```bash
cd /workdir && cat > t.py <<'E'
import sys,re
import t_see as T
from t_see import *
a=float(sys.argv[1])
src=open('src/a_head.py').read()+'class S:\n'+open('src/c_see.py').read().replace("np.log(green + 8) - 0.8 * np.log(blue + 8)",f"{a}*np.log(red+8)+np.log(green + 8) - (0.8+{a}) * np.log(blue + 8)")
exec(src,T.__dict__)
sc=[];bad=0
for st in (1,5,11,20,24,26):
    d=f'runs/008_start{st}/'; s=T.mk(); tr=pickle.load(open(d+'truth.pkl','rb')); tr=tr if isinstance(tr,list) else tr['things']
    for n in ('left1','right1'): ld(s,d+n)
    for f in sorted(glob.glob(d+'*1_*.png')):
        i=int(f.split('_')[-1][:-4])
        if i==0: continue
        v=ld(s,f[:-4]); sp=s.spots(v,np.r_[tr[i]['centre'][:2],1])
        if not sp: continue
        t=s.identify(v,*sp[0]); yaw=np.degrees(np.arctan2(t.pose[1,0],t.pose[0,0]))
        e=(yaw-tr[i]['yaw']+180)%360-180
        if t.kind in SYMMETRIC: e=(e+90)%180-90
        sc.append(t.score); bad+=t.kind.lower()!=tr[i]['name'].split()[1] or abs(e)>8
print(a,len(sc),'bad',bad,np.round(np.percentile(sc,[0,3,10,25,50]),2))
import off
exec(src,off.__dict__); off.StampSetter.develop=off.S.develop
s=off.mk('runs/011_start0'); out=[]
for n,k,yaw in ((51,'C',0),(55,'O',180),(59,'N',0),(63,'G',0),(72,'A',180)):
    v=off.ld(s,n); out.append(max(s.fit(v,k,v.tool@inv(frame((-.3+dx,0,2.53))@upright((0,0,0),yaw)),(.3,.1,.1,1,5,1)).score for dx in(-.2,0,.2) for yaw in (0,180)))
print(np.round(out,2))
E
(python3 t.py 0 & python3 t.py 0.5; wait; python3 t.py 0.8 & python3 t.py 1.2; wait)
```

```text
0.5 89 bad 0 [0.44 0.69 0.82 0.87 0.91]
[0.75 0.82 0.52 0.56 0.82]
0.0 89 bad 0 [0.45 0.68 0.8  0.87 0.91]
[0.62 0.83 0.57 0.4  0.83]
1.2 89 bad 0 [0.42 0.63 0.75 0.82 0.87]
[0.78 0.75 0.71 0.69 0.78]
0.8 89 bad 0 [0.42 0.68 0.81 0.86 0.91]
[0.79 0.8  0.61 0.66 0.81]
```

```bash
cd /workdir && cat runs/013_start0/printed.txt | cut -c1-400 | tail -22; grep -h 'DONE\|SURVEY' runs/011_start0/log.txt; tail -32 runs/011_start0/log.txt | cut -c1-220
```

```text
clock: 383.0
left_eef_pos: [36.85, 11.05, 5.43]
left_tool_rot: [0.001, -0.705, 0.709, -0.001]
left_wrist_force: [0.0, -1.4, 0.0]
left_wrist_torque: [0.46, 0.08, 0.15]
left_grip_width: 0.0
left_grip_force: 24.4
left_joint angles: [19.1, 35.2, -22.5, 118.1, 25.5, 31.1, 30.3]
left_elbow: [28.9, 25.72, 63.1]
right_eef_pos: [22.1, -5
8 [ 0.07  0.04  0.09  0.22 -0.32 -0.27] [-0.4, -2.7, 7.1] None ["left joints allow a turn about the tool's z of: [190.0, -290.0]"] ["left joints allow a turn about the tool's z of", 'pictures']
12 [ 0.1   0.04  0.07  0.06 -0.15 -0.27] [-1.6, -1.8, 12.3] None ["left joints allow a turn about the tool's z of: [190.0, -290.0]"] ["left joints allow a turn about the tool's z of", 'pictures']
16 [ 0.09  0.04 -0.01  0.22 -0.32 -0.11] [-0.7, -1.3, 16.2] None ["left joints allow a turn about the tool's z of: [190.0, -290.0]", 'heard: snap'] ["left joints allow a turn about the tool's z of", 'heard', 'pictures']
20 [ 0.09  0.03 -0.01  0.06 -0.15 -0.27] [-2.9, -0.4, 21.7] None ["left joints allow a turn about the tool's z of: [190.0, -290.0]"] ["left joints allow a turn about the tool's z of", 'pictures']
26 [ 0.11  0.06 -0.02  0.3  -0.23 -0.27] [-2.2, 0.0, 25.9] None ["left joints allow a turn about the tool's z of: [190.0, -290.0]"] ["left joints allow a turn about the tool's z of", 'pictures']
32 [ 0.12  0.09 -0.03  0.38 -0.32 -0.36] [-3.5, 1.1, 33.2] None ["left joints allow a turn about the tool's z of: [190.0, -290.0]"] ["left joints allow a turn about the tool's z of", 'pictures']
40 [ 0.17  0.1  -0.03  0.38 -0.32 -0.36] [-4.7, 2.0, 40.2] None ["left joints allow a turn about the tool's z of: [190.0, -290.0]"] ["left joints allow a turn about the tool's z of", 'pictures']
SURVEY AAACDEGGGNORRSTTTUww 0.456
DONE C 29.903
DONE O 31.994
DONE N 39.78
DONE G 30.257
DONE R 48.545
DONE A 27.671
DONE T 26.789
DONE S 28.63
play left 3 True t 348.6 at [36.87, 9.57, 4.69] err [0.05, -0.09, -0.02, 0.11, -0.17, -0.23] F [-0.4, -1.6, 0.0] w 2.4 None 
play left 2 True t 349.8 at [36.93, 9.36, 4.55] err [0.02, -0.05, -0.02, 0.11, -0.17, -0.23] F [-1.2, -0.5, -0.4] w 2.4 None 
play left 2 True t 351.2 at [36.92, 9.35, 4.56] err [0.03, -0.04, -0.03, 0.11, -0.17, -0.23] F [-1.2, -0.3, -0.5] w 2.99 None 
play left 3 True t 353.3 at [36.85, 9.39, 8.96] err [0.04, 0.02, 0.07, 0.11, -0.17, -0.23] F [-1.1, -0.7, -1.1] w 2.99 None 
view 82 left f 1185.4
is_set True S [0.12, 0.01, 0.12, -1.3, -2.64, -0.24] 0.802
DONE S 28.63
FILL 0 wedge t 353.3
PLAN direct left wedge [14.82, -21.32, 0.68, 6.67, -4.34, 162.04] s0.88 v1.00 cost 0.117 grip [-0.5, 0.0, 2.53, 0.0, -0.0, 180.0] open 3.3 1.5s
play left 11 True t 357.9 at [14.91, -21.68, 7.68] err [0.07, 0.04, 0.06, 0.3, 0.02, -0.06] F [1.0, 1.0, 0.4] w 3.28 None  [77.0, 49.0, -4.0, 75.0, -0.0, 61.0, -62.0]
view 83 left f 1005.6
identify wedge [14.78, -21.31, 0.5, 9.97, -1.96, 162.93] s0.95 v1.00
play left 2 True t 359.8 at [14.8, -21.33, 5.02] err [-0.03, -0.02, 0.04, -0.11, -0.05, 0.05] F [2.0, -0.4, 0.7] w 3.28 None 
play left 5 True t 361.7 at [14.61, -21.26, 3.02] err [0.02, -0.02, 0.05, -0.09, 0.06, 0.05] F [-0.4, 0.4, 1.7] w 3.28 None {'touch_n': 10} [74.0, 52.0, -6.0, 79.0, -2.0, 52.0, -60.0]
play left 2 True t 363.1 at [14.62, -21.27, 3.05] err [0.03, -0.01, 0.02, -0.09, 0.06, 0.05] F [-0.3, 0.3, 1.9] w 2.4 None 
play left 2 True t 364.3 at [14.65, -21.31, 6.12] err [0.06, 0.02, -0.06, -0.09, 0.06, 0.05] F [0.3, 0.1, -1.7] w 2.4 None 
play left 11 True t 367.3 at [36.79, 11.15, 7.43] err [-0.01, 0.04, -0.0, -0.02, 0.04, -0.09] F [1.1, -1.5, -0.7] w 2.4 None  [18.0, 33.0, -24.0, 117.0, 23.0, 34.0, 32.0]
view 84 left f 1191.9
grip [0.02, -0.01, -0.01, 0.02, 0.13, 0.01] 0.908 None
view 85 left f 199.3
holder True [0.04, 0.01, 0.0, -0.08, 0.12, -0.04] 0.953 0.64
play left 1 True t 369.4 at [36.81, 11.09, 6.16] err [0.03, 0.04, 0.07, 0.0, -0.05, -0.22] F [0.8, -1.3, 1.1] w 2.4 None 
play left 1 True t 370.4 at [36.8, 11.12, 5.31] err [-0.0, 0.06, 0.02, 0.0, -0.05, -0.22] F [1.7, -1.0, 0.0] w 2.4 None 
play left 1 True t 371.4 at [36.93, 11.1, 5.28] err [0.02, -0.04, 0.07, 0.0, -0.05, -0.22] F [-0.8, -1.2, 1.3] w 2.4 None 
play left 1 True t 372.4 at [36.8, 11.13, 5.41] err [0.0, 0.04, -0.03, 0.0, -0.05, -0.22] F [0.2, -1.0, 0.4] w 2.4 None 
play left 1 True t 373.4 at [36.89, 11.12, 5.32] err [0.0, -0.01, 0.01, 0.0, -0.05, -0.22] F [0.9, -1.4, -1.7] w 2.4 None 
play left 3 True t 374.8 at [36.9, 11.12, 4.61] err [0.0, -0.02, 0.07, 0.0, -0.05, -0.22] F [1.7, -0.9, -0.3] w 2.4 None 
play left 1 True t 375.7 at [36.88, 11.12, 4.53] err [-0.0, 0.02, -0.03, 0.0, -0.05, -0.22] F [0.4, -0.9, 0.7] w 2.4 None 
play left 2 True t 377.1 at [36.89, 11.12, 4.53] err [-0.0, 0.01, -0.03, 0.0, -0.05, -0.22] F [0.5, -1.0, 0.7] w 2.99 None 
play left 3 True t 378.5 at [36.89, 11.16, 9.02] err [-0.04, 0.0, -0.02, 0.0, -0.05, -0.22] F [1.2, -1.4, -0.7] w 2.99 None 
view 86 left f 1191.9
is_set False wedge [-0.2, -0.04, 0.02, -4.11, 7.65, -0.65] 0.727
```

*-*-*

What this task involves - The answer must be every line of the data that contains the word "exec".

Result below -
exec(src,T.__dict__)
exec(src,off.__dict__); off.StampSetter.develop=off.S.develop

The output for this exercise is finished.